We also measure our drugs that way
And our largest bottles of soda.
And alcohol!
And alcohol!
Really? And here I thought it was still in those really confusing Florida ounces. Even up here in Canada, where we do have millilitres marked on our cans, I still see “Fl oz” on many products.
The imperial system makes you a worse shot. Everybody in American stories misses by inches. In European stories, they miss by millimeters. It's quite the difference: 25 times worse.
This is why i use the amertric system
It 318 kft not 60 mi or 100 km. That avalanche was 1 decaempire State building in volume. 1 mi is actually 2.28 kft.
And the only time they use the proper date format is their national holiday.
The US date format makes sense in the US. In a culture where days blur together endlessly in an endless slog of creating value for shareholders, the month is more important information than the day.
Which one? There are many national holidays.
If you mean dd-mm-yyyy instead of mm-dd-yyyy, I’d agree it’s superior. That said, other countries have us both with their fully ISO compliant yyyy-mm-dd standard.
Longtime woodworker here (American). Fractions of an inch have always been a pain. Finished lumber like 2x4s and 1x12s have never in my lifetime been the size they're known as, but that's a matter of subtracting halves and quarters of an inch and everybody was used to it. Then maybe 20 years ago (no need to correct me, it really doesn't matter) companies decided that instead of making plywood the thickness they said it was, they would subtract 1/32th of an inch, because hey less wood means more profits! So for example a sheet of so-called 3/4" plywood is only 23/32" thick. Similarly with half-inch, etc. This means a slot cut with a 3/4" router bit, which used to fit a 3/4" thick shelf, is just slightly loose now, and if you are stacking multiple thicknesses the slight inaccuracies compound themselves. What the Actual Fuck. I have a metric tape measure, which makes some figuring easier, but inches and fractions of inches don't convert to exact mm. The imperial system is a shit show.
Hey, we use grams and kilos for...other things too.
It is funny how we're schizophrenic about it, though. Things will go from grams to ounces and then to kilos...or, so I've heard.
Edit: American cars are also kind of schizo like that, or at least they used to be. The engine and everything attached to it was metric and everything else was SAE. Fun times.
Hey, we also measure our large soda bottles that way!
And street drugs
Oh no, it's worse than that... we use the metric system to measure the customary system...

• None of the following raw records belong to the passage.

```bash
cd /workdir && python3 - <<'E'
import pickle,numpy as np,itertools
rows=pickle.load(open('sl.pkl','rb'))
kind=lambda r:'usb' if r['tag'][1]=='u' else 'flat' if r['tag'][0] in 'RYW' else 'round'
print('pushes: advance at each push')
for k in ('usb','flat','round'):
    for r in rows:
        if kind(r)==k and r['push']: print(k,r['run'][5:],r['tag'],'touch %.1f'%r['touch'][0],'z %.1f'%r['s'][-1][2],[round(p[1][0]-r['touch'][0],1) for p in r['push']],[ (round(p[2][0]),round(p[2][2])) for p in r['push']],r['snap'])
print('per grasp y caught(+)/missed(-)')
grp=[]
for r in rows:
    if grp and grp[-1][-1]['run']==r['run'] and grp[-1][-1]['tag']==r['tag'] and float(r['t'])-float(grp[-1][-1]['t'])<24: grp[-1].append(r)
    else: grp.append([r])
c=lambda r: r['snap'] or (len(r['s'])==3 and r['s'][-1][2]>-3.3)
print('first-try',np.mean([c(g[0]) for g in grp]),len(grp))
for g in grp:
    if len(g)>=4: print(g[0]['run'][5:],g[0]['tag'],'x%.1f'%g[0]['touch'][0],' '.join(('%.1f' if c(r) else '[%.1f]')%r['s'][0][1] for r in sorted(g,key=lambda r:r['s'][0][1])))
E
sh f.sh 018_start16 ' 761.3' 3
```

The Mendenhall Order marked a decision to change the fundamental standards of length and mass of the United States from the customary standards based on those of England to metric standards. It was issued on April 5, 1893, by Thomas Corwin Mendenhall.
[...]
Mendenhall ordered that the standards used for the most accurate length and mass comparison change from certain yard and pound objects to certain meter and kilogram objects, but did not require anyone outside of the Office of Weights and Measures to change from the customary units to the metric system.
https://en.wikipedia.org/wiki/Mendenhall_Order
Technically every unit in the US customary measurement system is just a weird conversion factor of an equivalent metric unit. At this point 1 yard was defined as 3600/3937 meter, which means 1 inch = 2.54000508 cm. By 1959 everyone finally agreed that this was stupid and redefined it as 1 yard = 0.9144 m (1 inch = 2.54 cm).
All measurements in the US are based on standard reference objects provided by BIPM.